My friend’s current skill set wasn’t a complete fit for the role the manager was looking to fill. However, he believed that my friend could quickly work his way into that role. He had another manager interview, my friend, for a different role, with the idea of moving him to a higher role in the near future. They could see that he was top talent and didn’t want to let him walk out the door simply because he wasn’t a 100% fit right now. The skills required for the job evolve quickly. Even if a candidate is perfectly aligned with the current needs, they’d have to learn new skills in the future. To use a hockey analogy, they knew that my friend had the ability to skate to where the puck was going to be, even if he was currently a step or two behind some other skaters (candidates).
Remote work
My company is reluctantly accepting remote work for some roles. I work from home 60% of the time, while many other roles are completely in the office.
My friends were both going to push for a lot of work from home. One of them lives 70 miles from the office, and the other one lives 85 miles away. Neither of these is an acceptable daily commute, especially for candidates with other options.
Both of the hiring managers made exceptions to allow predominantly work from home for both of the new employees. While the company prefers to have people in the office, they knew that they were going to lose both of these candidates if they weren’t flexible.
Culture is important
What is the company culture at your workplace? What do you like or dislike about it?
Thanks for your article. Culture is so important. I’m jealous of you working for a private company. I’ve worked for my company for 30 years, and it was private at the start(owned by a well know Texas billionaire). Then we went public(and he warned us how it would go) and became slaves to the stock market. Then he sold us to another well known Texas billionaire and it got worse. We are now owned by another huge company and it’s worse still. The company culture is toxic, but my little niche isn’t terrible, pay is good, and I’m 100% wfh. But I’d take a 30% pay cut to be part of a better overall company culture.

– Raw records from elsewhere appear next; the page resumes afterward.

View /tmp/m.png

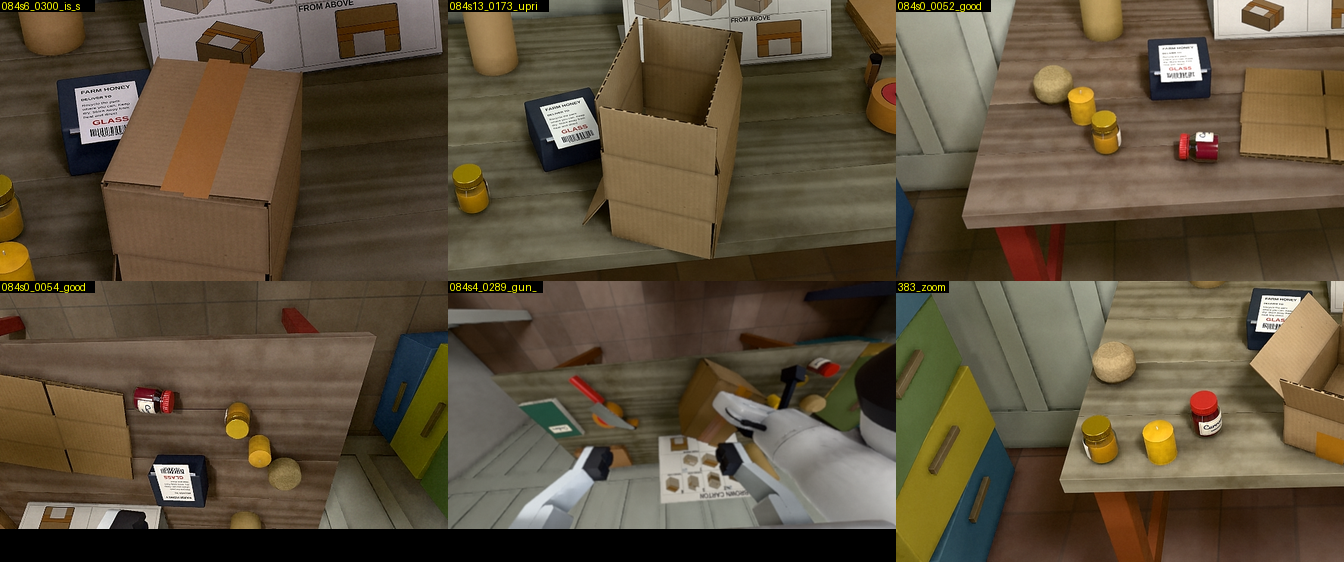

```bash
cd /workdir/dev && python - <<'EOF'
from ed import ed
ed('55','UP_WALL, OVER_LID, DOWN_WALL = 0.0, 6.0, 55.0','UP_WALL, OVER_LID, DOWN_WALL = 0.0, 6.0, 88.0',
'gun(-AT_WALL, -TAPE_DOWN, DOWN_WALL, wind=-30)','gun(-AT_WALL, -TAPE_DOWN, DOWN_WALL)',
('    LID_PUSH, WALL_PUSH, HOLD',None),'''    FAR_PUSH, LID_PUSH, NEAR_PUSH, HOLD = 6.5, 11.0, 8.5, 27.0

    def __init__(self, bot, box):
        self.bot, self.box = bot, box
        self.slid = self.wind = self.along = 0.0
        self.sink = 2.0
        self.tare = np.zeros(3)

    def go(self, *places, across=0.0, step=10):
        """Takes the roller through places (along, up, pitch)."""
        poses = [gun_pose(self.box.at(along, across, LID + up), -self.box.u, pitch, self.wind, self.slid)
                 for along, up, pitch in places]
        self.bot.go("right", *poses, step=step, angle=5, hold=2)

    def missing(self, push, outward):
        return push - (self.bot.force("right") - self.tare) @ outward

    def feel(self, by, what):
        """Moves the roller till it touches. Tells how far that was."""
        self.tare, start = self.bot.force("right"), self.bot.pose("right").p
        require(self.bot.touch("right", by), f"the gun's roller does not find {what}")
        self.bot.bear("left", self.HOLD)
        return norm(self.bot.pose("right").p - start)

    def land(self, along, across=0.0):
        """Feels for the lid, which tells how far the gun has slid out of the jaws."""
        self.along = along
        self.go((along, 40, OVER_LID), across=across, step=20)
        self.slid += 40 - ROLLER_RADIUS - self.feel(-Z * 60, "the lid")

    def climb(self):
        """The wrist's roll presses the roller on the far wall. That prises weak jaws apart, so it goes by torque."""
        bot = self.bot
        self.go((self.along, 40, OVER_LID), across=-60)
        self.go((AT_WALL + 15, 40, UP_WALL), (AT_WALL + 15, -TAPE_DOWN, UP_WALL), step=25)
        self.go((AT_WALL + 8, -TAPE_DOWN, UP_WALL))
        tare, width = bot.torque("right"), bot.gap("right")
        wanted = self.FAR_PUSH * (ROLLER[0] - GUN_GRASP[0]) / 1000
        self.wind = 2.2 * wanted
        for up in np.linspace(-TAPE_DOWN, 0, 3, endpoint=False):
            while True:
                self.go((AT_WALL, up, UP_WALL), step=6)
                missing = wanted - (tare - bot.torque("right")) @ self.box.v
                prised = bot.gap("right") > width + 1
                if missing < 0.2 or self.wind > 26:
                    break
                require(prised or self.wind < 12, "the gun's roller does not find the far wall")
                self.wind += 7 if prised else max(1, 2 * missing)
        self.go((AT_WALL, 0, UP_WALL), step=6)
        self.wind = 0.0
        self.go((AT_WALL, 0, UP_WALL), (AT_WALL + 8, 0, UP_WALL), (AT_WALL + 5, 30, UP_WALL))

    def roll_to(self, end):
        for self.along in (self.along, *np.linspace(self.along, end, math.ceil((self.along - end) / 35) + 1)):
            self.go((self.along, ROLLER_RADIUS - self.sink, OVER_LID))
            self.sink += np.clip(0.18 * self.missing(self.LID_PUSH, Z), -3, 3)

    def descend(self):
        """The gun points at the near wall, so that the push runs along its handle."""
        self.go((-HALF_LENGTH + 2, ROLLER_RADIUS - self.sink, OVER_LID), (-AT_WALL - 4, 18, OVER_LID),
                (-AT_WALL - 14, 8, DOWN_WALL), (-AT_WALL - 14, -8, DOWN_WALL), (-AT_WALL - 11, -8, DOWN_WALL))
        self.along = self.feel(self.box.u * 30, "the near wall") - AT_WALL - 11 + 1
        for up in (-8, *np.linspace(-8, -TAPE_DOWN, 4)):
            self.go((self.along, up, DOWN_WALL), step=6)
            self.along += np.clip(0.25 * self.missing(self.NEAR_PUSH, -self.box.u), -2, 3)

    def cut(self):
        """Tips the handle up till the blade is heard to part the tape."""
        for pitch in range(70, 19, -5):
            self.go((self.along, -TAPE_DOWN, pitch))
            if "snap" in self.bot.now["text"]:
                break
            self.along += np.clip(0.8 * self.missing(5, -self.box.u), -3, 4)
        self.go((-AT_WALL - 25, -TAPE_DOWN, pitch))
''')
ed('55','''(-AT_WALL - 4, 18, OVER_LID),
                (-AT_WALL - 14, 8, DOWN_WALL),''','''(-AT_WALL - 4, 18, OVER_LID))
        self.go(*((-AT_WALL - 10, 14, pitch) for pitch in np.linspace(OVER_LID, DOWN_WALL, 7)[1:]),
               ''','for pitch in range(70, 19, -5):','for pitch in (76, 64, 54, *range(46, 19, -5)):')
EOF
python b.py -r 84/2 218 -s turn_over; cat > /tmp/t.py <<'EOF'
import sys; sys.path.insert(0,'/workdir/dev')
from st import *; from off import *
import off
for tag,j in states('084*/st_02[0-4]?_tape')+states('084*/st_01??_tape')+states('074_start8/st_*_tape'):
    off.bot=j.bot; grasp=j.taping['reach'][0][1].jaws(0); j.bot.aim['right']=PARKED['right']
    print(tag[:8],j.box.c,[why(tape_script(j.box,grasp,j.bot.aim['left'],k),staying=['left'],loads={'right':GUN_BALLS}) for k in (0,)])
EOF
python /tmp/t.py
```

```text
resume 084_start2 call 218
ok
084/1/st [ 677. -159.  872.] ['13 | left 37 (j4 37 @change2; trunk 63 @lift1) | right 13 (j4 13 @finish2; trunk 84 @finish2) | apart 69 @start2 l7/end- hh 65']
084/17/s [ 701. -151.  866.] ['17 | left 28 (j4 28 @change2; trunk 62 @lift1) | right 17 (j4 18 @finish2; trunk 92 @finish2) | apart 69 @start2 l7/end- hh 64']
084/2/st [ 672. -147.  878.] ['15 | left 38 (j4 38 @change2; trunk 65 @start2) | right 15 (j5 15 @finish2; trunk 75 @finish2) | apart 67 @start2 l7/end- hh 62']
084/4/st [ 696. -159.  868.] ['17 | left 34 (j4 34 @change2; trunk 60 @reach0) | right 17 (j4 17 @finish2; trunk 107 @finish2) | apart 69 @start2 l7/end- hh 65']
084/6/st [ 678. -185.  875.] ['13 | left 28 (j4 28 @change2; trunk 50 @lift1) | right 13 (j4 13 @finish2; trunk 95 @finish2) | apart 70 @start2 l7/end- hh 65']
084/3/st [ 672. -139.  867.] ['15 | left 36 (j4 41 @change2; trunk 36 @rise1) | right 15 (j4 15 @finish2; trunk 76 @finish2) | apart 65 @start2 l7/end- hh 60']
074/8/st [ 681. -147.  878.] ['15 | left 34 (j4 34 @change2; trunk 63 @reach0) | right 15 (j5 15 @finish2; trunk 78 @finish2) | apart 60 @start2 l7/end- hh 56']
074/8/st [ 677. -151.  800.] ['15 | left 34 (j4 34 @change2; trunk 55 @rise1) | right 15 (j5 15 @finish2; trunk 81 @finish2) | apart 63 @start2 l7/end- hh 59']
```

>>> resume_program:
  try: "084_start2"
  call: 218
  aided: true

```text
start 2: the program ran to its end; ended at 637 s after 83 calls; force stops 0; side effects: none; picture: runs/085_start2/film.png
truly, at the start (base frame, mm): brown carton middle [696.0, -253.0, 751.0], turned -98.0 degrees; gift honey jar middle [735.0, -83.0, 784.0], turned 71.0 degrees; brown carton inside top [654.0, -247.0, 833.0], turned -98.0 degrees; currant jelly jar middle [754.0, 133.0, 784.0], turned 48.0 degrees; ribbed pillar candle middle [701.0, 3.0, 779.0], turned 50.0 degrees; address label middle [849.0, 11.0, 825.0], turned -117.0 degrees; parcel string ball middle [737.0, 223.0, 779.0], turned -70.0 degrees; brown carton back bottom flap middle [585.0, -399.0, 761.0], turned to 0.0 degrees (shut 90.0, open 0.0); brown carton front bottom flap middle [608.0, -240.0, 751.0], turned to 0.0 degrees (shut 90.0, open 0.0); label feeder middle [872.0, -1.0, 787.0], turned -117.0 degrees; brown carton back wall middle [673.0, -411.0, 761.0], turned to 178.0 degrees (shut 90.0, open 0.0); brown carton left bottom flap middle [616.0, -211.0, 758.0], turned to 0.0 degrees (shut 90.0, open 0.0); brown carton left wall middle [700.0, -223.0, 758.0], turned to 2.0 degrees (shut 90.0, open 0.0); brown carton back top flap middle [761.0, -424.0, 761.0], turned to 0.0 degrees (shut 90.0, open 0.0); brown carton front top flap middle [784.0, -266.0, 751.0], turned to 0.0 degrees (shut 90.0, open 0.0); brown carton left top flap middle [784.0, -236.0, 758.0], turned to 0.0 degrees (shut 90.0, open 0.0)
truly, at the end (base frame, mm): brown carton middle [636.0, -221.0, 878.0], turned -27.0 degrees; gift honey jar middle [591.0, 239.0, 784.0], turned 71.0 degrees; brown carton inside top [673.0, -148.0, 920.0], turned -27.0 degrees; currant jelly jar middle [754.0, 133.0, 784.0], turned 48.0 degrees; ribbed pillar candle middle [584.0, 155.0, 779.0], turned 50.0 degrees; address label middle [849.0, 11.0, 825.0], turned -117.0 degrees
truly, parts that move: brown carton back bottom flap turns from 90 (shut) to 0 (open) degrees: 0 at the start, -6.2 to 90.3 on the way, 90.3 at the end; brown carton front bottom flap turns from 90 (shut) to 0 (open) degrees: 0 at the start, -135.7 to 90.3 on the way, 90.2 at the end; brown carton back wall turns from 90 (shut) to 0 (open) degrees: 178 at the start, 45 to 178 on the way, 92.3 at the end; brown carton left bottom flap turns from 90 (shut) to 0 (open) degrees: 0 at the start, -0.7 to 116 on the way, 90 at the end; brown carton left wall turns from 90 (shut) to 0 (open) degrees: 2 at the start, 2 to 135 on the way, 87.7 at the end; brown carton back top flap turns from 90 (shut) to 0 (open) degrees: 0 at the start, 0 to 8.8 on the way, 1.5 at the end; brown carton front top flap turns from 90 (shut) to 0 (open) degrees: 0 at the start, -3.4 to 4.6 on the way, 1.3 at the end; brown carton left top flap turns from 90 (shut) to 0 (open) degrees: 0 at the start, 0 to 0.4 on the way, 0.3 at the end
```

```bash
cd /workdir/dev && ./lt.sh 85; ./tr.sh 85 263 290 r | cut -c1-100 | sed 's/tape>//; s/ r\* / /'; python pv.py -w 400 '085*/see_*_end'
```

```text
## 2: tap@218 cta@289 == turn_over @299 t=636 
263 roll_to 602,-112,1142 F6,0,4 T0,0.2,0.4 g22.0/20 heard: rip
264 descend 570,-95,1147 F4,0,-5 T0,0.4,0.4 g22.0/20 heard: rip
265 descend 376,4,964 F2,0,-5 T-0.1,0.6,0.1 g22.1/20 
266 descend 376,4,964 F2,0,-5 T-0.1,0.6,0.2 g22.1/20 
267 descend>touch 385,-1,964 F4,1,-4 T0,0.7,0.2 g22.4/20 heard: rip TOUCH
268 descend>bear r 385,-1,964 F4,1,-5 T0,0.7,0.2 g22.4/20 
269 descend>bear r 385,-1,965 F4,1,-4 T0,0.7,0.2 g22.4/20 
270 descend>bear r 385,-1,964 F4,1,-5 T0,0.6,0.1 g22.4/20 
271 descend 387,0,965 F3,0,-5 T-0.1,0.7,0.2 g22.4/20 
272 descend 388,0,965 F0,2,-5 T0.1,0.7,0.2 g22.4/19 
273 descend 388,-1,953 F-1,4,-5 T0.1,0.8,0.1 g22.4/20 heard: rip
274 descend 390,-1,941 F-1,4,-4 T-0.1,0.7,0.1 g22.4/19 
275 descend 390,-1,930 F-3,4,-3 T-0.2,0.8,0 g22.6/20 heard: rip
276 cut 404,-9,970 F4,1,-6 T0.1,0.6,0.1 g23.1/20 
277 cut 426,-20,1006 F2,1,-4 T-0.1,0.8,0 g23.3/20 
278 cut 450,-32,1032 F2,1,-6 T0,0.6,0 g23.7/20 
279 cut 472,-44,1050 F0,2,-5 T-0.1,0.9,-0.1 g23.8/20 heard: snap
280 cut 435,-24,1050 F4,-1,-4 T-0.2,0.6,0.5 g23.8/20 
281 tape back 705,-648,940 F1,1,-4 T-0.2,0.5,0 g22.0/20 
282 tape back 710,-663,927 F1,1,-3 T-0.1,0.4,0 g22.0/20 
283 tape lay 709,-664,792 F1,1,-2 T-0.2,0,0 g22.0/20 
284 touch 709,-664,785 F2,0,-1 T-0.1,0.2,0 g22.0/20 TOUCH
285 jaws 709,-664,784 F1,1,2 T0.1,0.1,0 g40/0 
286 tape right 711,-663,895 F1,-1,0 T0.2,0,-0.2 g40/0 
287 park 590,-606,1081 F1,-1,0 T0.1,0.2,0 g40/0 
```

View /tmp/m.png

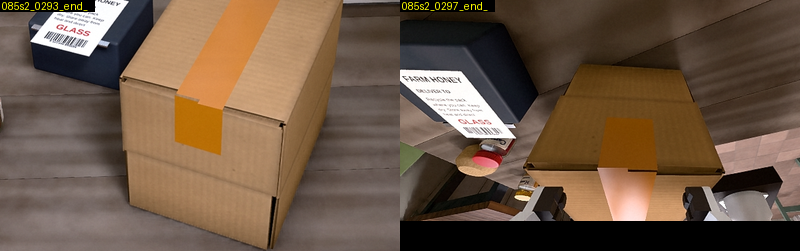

I was thrilled to see an update from you, Kosmo. So glad your new position has worked out so well for you and you’ve been able to bring in a few of your former co-workers.
The company I worked for was family owned by a very kind and patient billionaire family. They were almost too kind at times and we pretty much never fired anyone as long as they were trying to do their job. Employees, including me, felt like we were part of the family. The seventy plus year old patriarch even rode a bicycle around the plant in the pre-dawn hours delivering donuts to all my union workers, can you imagine Elon doing that? Eventually they sold us to a very efficient Fortune 200 corporation that had a totally different culture. It was all about quarterly profits and stock price. It was like a professional football team. Loyalty was to the team, not to the player. If you lost a step or they found a better player, you were released, because that was what the team needed. I was running our company and that culture clash convinced me to retire early after just a handful of years with the new corporate overlords. I got paid much more, that was nice, but it just wasn’t as much fun in that culture that did not value individuals like our previous owners.